Hari ini Bapak, Ibu, dan Adiknya sedang pergi ke pasar. Jadilah ia tinggal sendiri di rumah. Tapi tak mengapa bagi Hani. Karena walau terlihat sendiri, tapi nyatanya tidak begitu.

Innallaha ma'ana; Sesungguhnya Allah selalu bersama kita.

Itu adalah salah satu motivasi Hani. Jadi walaupun sendiri, ia selalu happy.

Kesendirian itu bukan untuk diratapi, tapi direnungi. Karena selalu ada hikmah di balik masalah.

Karena Allah itu lebih tahu apa yang terbaik untuk kita. (Baca surah Al-Baqoroh : 216).

Ketika rutinitas mingguannya telah beres, Hani bersiap untuk merebahkan badannya ke kasur empuk yang sedari tadi seolah memanggilnya untuk didatangi. Tapi keinginan itu harus ia tunda, saat pintu utama terdengar diketuk.

Sebelum membuka pintu, Hani memastikan pakaiannya tidak berantakan. Karena akan bahaya kalau sampai auratnya terlihat oleh yang bukan mahrom.

Malu plus dosa dia.

"Ah, Ica... Sini yuk, ikut Ammah," seru Hani senang menyambut kedatangan Mbaknya-Fitri bersama Anaknya-Ica.

Tangan Hani terulur menyambut Ica yang ada digendongan Fitri, tapi bocah yang belum genap berumur 2 tahun itu enggan, ia malah memeluk leher Ibunya erat.

Hani mendesis "Ica,ih... suka bikin Ammah gemes deh," gereget Hani sembari mencium paksa Ica.

Wal hasil, bocah itu menangis karena ulahnya.

"Udaaah Han. Kamu ini yah, kalau belum nangis belum berhenti jailinnya."
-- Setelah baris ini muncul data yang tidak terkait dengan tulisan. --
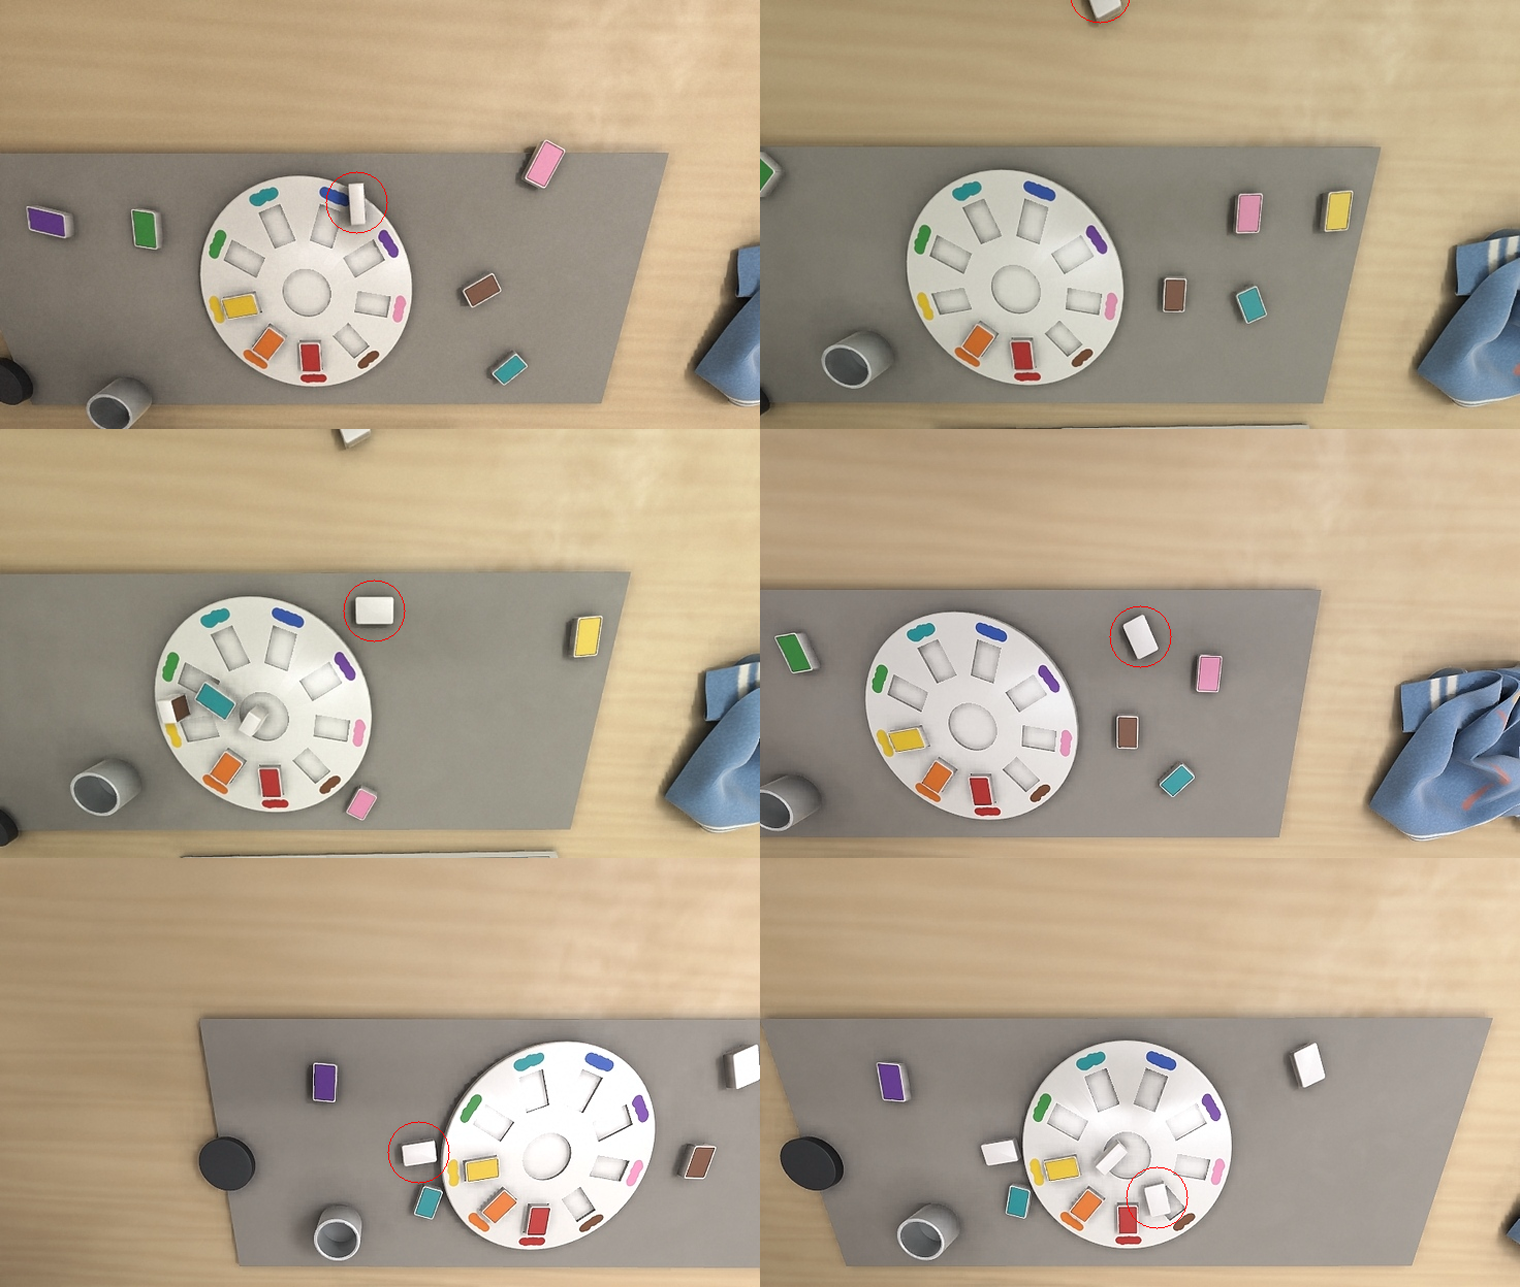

"Lagian, Mbak. Si Ica ngeselin, masak gak mau ikut Ammahnya yang imutnya kebangetan ini," jeda sejenak "Oh, jangan-jangan si Ica minder yah? Makanya gak mau ikut aku. Hem, pantesan," cerocos Hani panjang kali lebar macam Sungai Musi.

Fitri mendelik mendengar ucapan Adiknya. Pedenya itu lho, kebangetan.

Hani nyengir, hingga terlihat gigi gingsulnya.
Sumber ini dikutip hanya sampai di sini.